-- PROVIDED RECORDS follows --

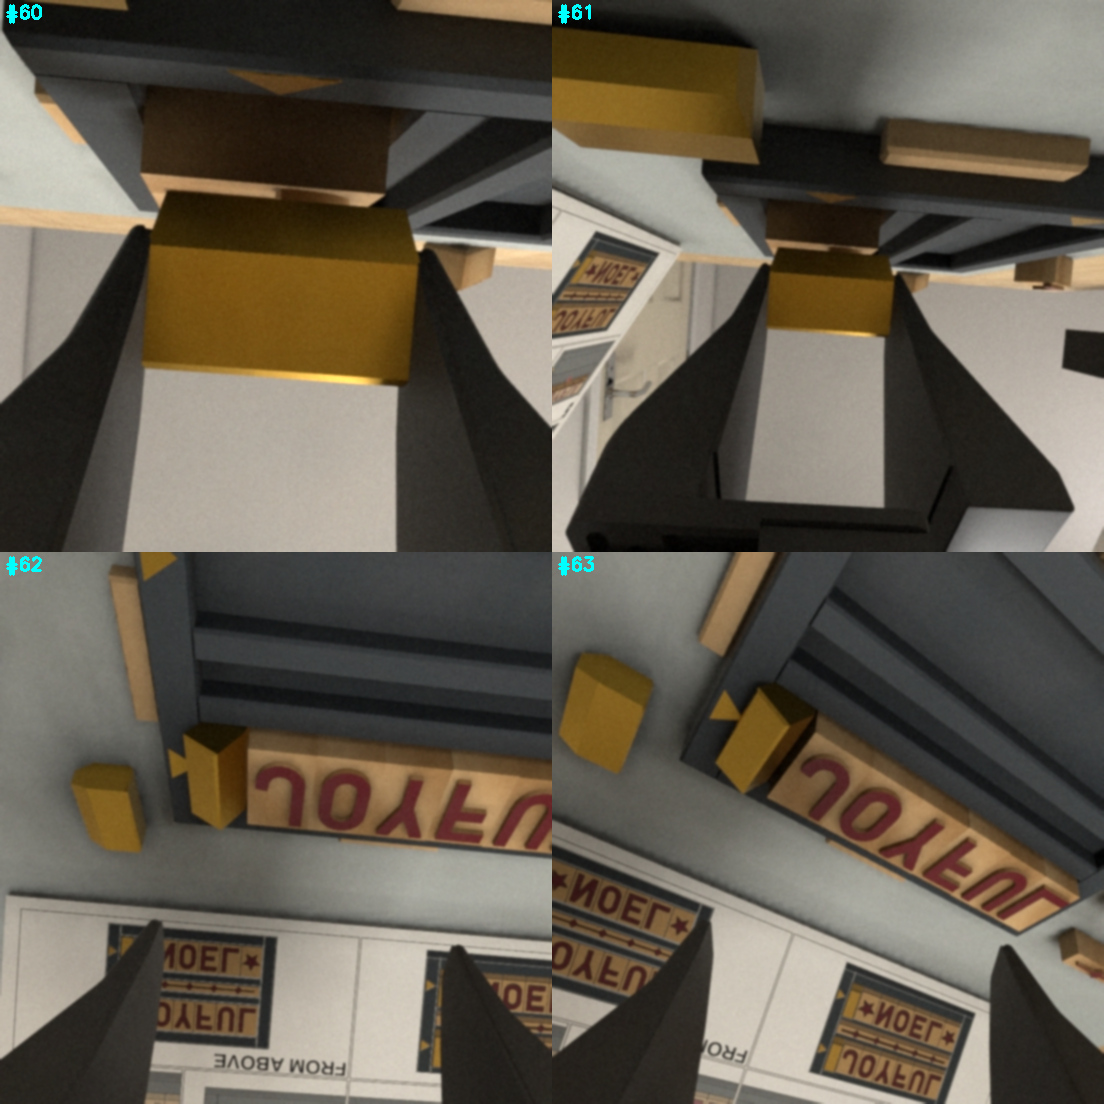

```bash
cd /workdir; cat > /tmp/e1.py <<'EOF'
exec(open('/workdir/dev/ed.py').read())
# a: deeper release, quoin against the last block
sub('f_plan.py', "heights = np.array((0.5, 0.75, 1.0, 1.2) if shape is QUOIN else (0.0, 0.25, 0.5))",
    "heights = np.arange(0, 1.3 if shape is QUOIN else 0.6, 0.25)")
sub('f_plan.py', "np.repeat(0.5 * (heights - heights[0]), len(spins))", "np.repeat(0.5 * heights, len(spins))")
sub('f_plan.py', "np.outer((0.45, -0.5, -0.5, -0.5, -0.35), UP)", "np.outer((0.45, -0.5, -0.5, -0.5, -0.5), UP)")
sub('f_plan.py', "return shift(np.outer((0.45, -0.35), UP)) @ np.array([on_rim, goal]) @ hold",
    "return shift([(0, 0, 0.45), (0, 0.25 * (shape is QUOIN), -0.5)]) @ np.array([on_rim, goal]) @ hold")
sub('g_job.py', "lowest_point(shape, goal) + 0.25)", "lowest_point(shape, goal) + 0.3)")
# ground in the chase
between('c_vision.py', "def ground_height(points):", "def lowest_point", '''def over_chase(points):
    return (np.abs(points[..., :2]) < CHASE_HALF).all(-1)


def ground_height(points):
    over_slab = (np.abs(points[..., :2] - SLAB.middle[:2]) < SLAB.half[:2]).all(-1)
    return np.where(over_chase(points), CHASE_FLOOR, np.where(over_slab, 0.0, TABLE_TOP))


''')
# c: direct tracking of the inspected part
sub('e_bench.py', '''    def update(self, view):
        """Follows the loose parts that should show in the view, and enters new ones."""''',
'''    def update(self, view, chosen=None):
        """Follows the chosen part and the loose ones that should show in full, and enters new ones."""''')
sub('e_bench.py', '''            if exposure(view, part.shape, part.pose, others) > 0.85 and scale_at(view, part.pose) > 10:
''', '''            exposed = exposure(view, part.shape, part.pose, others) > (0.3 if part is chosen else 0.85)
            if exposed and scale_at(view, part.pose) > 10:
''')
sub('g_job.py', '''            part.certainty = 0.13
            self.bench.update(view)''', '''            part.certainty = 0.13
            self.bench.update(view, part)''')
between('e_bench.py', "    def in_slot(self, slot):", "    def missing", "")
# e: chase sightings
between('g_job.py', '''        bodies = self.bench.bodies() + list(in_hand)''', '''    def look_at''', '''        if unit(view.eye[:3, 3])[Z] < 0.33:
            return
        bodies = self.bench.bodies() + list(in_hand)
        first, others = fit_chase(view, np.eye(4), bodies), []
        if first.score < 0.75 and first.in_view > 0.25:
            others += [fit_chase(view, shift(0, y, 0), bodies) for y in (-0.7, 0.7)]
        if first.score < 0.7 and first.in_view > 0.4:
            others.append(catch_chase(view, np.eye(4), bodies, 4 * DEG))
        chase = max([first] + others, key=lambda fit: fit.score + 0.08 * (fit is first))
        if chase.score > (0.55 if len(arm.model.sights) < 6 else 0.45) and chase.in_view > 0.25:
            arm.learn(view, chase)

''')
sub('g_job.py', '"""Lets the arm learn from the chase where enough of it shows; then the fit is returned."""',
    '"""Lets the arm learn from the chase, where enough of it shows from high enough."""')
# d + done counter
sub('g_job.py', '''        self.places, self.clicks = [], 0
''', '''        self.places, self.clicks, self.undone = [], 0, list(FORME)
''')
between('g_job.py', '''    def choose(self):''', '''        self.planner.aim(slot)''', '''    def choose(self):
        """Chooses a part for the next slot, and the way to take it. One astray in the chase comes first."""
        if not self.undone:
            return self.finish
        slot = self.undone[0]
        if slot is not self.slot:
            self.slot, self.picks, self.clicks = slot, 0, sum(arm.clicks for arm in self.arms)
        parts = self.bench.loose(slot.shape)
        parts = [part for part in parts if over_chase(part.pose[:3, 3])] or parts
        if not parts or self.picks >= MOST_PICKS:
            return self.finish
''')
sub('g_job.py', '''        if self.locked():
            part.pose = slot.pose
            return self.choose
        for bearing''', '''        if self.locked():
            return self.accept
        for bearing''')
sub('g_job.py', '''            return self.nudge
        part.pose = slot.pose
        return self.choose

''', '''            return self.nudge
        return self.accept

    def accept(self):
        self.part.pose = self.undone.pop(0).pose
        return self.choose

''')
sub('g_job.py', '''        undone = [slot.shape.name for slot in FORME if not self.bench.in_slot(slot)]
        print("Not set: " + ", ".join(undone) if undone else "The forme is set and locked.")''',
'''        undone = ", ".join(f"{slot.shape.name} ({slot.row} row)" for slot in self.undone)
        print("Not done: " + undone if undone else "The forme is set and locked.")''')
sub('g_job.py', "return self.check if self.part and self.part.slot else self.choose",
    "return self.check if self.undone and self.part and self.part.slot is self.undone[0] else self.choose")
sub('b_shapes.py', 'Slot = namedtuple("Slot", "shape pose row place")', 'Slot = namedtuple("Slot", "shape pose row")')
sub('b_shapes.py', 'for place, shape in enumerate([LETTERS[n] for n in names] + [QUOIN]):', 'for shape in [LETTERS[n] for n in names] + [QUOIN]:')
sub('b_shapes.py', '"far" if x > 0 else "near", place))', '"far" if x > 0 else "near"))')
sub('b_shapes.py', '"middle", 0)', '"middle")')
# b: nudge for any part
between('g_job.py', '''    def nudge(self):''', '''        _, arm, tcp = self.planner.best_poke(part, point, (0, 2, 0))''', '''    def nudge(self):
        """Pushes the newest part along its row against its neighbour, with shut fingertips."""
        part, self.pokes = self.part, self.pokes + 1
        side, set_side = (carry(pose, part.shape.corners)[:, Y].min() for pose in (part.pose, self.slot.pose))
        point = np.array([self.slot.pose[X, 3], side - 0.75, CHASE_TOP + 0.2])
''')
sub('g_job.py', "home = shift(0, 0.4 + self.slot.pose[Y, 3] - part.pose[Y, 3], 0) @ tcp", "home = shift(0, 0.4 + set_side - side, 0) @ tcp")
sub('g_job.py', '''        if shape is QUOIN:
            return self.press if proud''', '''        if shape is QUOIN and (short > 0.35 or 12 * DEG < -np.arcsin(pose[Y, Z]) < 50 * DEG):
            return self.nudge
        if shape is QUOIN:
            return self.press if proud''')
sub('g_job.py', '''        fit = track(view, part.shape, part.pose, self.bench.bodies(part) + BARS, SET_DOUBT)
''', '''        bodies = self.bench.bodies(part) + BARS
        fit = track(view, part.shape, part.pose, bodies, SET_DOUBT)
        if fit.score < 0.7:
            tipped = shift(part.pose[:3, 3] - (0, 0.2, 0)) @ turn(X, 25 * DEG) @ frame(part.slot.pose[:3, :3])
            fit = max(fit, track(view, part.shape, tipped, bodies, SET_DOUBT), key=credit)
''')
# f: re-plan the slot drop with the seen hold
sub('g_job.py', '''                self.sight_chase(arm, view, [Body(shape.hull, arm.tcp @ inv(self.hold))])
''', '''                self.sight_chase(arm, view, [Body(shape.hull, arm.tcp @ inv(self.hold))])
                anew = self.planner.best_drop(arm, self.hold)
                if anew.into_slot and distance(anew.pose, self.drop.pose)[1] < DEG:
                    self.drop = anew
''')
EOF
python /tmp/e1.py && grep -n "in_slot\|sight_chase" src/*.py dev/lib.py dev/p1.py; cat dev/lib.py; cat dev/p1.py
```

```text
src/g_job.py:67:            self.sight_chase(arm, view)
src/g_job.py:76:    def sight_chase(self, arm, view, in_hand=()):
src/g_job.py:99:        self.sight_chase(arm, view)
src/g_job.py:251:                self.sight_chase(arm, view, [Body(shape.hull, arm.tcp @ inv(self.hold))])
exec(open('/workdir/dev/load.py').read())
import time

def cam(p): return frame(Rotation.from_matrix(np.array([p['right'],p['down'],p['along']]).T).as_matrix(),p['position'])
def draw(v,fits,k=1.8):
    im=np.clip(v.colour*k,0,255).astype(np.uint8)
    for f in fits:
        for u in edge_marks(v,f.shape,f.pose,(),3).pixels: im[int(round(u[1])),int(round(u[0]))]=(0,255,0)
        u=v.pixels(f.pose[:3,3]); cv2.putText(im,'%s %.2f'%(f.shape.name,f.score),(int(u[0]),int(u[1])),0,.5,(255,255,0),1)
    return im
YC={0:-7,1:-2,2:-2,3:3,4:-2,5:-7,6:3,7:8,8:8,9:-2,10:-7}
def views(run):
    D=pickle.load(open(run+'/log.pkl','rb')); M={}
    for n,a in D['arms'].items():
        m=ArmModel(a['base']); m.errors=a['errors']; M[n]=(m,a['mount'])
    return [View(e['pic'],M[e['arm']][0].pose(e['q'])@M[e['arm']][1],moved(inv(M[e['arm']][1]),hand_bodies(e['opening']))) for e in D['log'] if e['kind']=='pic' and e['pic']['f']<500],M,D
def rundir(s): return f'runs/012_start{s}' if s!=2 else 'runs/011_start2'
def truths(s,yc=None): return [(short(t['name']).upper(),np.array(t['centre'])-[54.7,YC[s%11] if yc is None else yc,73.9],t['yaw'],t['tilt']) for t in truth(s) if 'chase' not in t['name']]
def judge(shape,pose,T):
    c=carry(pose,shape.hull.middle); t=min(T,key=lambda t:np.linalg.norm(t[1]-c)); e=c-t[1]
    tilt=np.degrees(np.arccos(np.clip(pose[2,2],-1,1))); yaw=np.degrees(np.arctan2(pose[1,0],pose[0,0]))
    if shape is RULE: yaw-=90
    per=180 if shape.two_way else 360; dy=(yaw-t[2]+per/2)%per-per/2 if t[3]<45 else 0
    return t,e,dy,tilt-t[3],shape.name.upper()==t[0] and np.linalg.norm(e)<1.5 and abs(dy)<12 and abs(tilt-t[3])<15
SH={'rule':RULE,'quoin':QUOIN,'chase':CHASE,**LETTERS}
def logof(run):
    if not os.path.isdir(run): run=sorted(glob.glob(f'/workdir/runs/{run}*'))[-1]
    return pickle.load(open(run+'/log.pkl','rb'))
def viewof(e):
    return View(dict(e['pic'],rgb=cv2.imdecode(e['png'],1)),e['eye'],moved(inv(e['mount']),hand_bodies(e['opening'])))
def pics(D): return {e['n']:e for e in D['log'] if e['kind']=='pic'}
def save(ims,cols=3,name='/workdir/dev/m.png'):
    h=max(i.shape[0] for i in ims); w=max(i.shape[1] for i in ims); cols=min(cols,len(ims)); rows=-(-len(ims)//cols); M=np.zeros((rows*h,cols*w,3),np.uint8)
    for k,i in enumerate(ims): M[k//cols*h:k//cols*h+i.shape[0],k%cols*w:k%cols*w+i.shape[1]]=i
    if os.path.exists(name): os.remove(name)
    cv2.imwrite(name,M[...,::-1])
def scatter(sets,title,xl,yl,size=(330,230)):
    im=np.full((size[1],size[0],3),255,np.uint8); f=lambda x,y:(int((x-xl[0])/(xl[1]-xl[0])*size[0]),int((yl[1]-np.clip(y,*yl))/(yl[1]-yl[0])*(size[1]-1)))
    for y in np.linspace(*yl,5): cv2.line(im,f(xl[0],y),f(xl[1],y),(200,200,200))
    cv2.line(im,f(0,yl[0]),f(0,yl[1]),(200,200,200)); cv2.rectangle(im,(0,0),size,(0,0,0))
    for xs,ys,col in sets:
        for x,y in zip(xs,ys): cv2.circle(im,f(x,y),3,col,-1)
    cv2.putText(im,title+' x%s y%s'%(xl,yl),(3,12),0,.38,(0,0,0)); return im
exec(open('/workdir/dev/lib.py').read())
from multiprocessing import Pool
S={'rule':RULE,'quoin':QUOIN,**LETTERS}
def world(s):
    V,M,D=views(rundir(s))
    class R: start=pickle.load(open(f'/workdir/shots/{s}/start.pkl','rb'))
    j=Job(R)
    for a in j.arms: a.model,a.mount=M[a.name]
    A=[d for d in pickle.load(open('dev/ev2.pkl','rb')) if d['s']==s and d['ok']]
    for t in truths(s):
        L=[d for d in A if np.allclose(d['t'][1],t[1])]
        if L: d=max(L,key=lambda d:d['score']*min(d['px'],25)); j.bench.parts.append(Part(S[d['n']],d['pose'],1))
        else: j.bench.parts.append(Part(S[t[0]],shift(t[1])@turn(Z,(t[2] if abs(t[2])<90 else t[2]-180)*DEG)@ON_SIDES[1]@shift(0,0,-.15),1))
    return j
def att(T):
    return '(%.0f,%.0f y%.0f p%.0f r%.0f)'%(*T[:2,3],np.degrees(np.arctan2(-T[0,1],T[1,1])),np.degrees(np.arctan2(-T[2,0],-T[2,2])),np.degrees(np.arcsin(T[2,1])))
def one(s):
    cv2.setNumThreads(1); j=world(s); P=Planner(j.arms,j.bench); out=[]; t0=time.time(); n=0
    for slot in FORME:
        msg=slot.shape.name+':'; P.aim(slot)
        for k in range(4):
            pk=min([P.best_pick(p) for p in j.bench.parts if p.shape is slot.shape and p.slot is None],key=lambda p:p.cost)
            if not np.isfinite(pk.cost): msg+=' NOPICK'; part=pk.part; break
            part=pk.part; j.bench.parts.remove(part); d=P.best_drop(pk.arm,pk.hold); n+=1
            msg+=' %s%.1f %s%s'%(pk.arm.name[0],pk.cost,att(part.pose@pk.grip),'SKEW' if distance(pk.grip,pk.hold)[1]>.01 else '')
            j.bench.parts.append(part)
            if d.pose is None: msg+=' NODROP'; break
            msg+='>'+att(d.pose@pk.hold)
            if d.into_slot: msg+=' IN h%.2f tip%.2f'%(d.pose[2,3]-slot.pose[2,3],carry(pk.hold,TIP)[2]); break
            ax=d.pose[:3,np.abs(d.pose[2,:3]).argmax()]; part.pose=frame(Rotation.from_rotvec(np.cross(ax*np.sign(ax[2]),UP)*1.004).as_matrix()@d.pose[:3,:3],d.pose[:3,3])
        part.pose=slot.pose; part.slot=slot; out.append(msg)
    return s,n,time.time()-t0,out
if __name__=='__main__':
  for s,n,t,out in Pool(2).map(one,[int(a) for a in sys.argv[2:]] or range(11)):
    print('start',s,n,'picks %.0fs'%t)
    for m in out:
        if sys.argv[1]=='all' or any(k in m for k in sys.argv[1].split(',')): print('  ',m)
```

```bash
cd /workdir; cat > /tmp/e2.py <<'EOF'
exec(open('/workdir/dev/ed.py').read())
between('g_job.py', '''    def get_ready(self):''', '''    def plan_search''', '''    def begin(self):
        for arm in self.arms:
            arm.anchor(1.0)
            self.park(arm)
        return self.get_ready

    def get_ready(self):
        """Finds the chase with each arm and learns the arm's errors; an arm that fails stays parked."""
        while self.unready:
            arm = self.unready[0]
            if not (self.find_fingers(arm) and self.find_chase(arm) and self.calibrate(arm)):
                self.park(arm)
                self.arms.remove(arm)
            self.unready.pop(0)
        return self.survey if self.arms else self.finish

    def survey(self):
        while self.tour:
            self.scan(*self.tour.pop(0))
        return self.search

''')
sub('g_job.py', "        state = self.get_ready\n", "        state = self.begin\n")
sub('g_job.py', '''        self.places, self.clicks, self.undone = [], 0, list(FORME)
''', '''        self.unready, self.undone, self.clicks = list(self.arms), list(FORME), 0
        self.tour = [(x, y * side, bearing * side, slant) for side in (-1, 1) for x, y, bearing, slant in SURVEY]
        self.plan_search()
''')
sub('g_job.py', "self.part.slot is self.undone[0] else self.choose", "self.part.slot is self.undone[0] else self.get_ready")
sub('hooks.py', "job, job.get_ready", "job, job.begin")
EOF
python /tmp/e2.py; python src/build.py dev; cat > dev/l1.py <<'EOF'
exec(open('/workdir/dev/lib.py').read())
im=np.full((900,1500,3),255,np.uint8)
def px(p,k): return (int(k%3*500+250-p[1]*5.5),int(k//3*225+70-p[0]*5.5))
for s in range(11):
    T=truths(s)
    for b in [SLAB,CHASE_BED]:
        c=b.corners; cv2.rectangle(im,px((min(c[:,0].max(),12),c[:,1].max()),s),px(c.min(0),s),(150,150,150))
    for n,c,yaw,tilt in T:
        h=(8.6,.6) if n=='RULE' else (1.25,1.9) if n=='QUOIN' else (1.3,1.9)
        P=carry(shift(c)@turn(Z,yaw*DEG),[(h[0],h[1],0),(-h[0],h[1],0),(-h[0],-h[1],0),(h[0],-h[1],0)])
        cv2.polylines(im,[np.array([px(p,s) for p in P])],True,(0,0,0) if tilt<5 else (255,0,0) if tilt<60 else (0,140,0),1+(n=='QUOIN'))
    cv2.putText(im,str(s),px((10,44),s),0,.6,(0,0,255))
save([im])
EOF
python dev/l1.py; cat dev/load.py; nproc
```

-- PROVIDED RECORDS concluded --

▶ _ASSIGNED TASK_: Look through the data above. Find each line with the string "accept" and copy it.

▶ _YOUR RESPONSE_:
            return self.accept
        return self.accept
    def accept(self):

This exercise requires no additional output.